Нет, мы не будем заводить детей, потому что не хотим выпускать в этот мир, полный страданий, новое существо. Нет, у нас не будет домашних животных, потому что это детская прихоть, всегда кончающаяся живодерством, не будет цветов по праздникам, потому что это такой же дикий тотемизм, как срезанные скальпы у индейцев; и пышной свадьбы с дорогими кольцами тоже не будет, потому что это мещанство. Все это будет для нас двойной сплошной, правда пока она не проявится на тестере. Тогда будет все и сразу: море цветов на роскошной свадьбе, а один из подарков будет вилять длинным породистым хвостиком. Как мы его назовем? Конечно, Марли — а как еще можно назвать золотистого ретривера?

Поняв, что грезить о карьере писателя теперь не только бесполезно, но и вредно, я попрошу ее отца устроить меня в его фирму по оценке недвижимости, буду ездить по объектам, ползать по углам с метром и линейкой и заполнять протоколы. К тридцати, может, дослужусь до помощника директора, по совместительству — тестя. А как мы назовем сына? Я перерою всю свою внутреннюю библиотеку, изнурю фантазию, но назовем мы его все равно Данилой — по святцам. Мы будем беречь его сон, как свой собственный, и на работу я теперь не буду опаздывать, досыпая уже в дороге.
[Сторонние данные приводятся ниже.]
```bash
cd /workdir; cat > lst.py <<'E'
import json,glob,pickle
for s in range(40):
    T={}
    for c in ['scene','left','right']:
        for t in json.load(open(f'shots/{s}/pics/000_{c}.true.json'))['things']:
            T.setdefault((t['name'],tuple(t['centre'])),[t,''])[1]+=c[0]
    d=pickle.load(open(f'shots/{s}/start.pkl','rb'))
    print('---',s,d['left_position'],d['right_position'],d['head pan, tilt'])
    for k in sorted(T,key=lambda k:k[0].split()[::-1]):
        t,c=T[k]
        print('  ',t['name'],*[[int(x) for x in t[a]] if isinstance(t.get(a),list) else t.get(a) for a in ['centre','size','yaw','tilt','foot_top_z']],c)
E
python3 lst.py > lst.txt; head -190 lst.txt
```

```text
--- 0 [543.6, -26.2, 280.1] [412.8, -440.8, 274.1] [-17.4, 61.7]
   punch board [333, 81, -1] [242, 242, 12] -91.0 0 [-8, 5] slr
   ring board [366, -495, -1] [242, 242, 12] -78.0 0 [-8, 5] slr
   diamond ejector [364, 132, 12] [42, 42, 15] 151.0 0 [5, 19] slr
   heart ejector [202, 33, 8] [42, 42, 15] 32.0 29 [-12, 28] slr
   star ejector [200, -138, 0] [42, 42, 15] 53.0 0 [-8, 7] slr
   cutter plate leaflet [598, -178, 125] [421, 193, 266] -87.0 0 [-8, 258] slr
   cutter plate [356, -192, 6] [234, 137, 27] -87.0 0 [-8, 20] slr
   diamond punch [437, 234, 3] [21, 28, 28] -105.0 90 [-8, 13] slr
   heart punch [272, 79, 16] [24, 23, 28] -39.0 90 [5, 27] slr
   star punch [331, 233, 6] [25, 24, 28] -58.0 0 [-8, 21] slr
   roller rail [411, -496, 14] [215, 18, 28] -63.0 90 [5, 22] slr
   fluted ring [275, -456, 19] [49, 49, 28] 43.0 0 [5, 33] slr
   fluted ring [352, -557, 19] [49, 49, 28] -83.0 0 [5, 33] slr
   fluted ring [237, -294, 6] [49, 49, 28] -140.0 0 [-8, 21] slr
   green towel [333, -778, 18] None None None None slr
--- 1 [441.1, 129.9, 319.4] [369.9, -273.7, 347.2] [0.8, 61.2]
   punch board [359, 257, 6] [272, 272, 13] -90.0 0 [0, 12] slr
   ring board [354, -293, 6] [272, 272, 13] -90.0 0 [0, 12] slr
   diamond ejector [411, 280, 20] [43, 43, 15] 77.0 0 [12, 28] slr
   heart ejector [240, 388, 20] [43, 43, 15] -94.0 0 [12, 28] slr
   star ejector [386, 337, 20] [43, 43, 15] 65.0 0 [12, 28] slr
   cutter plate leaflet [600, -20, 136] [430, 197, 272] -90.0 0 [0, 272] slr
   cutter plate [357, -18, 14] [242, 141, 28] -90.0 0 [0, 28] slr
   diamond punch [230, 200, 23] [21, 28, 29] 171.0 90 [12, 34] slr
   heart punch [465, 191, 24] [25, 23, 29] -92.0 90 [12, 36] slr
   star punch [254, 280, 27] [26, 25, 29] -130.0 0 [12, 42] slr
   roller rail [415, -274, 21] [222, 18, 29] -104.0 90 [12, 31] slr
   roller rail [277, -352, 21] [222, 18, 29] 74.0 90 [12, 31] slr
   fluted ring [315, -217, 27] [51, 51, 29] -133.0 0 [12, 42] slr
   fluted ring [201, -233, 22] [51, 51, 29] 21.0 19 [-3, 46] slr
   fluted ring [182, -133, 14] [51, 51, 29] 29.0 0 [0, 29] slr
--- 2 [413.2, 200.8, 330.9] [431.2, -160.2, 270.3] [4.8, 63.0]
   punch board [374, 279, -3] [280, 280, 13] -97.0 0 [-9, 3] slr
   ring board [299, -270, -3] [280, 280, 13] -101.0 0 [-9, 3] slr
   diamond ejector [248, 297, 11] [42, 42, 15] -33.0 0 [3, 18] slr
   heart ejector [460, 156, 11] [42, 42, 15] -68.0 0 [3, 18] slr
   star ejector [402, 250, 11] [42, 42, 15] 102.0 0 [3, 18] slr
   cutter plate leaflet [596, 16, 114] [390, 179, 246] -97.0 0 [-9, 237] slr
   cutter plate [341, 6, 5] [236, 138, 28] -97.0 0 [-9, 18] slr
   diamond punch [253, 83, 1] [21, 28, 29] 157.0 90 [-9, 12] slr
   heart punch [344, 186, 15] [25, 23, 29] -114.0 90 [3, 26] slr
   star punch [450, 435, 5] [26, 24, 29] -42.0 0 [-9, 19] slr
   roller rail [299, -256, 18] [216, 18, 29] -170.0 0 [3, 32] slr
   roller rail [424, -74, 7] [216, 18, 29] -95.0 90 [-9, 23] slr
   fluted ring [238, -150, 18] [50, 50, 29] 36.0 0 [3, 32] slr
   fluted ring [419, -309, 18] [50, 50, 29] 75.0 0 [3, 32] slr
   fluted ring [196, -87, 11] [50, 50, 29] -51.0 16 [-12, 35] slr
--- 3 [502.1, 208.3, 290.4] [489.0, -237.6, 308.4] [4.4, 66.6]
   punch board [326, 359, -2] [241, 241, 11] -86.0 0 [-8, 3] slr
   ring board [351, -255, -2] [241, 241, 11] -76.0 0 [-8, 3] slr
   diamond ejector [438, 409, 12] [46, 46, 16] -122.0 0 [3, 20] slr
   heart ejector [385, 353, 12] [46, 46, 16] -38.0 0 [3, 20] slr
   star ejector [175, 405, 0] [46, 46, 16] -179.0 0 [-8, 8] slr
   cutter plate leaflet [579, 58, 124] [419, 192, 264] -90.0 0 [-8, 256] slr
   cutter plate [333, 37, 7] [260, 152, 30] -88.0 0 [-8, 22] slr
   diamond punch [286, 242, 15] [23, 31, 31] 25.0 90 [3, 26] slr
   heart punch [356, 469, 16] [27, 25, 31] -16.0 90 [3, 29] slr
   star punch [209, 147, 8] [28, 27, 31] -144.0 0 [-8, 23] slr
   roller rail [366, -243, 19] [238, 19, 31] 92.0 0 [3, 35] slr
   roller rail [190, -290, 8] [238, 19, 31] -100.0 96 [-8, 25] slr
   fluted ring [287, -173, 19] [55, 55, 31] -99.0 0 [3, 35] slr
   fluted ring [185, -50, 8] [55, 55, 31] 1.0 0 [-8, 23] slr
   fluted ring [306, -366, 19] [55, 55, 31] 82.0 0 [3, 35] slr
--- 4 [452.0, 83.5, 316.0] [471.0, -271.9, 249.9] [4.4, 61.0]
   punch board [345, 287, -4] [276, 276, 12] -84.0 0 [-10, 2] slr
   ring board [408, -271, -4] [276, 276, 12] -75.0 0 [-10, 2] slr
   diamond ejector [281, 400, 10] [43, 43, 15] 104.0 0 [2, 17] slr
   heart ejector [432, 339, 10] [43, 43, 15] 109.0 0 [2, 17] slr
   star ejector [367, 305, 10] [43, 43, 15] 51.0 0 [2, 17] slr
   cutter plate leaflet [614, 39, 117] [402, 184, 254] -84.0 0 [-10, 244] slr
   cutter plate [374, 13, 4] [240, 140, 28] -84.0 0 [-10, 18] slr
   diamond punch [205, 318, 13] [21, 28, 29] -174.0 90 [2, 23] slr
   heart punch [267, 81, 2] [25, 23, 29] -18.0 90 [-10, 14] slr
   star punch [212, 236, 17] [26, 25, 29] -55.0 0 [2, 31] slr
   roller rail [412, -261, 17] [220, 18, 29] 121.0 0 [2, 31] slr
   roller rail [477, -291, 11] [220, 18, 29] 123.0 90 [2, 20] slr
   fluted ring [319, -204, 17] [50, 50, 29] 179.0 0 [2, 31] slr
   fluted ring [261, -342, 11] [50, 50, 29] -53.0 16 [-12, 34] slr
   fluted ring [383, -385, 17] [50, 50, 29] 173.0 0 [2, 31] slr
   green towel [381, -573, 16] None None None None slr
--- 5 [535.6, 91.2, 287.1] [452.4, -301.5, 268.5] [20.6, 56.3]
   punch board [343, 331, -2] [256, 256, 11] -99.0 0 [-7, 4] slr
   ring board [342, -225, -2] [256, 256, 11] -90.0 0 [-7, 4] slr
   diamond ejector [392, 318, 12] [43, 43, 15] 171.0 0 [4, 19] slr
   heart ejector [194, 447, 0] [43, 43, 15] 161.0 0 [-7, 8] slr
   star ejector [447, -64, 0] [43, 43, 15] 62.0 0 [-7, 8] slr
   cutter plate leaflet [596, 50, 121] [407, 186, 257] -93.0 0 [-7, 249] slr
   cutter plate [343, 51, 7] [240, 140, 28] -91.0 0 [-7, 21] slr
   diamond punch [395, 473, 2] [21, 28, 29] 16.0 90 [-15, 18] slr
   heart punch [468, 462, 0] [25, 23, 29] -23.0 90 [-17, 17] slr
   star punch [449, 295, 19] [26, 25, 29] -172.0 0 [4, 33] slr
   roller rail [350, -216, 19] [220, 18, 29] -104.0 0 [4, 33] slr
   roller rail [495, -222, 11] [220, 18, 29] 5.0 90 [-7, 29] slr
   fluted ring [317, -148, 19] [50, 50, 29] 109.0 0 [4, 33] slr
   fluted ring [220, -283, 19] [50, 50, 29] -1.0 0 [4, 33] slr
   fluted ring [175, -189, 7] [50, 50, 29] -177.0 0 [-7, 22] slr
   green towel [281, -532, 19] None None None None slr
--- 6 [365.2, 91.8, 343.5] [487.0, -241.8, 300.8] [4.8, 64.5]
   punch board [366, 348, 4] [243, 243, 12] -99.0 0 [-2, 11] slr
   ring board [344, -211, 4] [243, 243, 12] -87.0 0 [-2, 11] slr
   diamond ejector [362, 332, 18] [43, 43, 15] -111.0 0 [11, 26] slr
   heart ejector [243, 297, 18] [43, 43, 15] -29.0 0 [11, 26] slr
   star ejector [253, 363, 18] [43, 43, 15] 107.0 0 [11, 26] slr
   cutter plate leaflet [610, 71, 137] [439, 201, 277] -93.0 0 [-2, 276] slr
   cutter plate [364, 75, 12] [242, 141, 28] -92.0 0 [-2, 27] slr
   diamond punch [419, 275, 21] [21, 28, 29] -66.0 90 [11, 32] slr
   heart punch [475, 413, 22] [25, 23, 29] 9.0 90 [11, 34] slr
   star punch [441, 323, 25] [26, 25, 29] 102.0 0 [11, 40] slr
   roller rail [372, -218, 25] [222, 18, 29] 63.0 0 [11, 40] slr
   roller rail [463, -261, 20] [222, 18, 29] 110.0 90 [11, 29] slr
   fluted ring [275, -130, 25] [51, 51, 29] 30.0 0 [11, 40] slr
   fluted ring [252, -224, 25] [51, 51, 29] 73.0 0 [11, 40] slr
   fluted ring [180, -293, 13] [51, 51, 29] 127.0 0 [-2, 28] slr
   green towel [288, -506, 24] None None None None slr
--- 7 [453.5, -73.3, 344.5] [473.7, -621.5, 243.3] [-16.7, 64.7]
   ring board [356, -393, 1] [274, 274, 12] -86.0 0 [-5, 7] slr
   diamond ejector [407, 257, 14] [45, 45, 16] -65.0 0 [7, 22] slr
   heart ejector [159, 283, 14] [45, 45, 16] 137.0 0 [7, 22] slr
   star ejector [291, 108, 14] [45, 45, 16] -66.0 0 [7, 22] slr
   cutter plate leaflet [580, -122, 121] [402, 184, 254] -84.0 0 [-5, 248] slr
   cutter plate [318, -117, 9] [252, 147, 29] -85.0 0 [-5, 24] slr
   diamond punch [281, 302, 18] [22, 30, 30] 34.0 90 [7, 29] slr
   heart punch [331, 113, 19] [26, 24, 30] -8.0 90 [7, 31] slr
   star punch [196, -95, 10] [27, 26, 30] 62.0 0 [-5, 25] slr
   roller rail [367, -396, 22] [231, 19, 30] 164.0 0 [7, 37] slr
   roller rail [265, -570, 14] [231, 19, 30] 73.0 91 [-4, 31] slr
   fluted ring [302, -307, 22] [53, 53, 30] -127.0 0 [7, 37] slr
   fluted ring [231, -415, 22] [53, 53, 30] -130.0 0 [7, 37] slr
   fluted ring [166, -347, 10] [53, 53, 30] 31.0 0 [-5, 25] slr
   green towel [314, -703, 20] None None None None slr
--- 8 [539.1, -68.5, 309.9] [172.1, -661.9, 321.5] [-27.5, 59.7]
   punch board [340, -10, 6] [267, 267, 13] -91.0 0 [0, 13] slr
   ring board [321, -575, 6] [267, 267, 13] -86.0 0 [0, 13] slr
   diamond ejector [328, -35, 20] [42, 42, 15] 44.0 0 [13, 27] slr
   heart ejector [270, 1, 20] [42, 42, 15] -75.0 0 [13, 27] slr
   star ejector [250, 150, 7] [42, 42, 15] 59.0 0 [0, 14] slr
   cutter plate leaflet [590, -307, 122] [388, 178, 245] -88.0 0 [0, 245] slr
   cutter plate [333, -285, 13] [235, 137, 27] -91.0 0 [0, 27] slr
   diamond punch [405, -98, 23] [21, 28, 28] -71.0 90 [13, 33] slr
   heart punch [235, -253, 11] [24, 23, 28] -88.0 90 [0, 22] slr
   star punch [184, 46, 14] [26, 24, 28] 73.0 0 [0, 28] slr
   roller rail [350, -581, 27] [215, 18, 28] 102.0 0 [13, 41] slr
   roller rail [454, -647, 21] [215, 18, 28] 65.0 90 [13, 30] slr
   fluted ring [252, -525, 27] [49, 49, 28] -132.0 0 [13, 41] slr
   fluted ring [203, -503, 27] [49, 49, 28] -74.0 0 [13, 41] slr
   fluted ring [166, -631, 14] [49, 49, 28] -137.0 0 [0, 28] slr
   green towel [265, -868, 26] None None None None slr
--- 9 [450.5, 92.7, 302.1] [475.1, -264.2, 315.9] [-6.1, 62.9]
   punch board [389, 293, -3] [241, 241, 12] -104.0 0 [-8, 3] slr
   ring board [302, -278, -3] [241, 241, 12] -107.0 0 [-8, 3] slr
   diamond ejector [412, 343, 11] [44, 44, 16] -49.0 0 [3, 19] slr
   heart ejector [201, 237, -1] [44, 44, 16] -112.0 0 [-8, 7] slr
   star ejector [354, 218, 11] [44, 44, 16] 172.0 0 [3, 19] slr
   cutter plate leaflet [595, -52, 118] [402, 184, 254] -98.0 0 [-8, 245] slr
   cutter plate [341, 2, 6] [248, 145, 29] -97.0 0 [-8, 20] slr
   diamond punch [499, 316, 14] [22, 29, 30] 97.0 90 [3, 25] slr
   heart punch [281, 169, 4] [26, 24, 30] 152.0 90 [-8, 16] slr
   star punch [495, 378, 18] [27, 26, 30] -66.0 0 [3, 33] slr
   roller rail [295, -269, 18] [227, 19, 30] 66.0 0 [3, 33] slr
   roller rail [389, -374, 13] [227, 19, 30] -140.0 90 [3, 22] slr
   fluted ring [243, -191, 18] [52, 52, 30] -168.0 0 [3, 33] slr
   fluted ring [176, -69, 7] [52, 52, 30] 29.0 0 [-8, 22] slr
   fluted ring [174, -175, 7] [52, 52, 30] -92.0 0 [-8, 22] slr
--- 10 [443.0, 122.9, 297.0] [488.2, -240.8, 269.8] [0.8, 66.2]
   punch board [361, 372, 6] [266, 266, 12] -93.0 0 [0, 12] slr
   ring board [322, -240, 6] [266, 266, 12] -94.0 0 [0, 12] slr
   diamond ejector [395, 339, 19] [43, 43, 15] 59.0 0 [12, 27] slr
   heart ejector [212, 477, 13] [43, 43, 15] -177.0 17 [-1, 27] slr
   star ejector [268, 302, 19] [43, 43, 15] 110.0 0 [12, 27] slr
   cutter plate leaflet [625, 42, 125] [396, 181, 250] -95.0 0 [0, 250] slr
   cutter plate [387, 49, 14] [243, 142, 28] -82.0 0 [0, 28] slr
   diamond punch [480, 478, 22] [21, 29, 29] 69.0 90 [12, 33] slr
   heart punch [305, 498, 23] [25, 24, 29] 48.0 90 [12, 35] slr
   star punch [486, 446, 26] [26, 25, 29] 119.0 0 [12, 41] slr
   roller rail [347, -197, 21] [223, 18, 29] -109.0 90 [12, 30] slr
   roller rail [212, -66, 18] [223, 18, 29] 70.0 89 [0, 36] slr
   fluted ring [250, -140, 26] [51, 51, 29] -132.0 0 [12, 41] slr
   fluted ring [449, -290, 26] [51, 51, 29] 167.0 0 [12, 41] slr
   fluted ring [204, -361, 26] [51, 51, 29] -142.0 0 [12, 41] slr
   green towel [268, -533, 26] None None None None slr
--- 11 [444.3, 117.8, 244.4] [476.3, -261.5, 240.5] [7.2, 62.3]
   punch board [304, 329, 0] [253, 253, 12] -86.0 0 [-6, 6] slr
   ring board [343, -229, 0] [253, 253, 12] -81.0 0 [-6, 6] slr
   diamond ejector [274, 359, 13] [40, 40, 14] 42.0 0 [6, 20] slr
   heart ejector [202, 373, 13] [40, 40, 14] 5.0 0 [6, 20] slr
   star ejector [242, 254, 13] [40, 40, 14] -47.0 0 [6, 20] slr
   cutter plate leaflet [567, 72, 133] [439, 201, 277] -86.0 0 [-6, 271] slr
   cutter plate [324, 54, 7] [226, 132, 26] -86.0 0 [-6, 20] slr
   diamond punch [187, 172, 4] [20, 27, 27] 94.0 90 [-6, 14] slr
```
Когда он подрастет, я буду рассказывать ему сказки, которые сам же и сочиню, усыпляя ими не только его, но и своего внутреннего писателя, утонувшего в заблеванных воротничках и грязных памперсах. Ни в чем ему не будет отказа, потому что мы всегда будем чувствовать себя немного виноватыми перед ним.

Она будет стирать с зеркала брызги зубной пасты, оставленные мной в спешке, а я буду вытаскивать ее спутанные волосы из слива. Но по-прежнему гладить их перед сном. Я буду гулять с Марли перед работой, а она будет, корячась, затаскивать его в ванну и мыть ему лапы. Зимой будем летать в Андорру, на горнолыжку, летом — в Турцию, на море. Мы сольемся воедино в храме Быта, вознося ему ежедневно дары и получая за то заветное забвение.

Так пройдет много лет. Двенадцатилетний Марли умрет от почечной недостаточности, так и не побывав ни разу на охоте, но зато пометив каждое дерево в нашем районе. Данила, уже ощетинившийся юноша, переросший меня, вдруг объявит нам, что мы ничтожества и ничего в жизни не добились, и уйдет жить к бабушке.

Может, в отличие от нас, кем-то станет, а может, не станет никем, потому что его заберет война и вернет уже в гробу. Мы будем плакать и проклинать Бога за то, что с таким опозданием дал воплотиться всем нашим чайлдфри-теориям. Чтобы не сойти с ума, она начнет делать кукол, будет выставлять их каждую весну на Тишинке. Я займу кабинет ее отца, умершего от рака поджелудочной, буду поглядывать на висящую там наградную саблю и подумывать, а не зарезаться ли мне ею.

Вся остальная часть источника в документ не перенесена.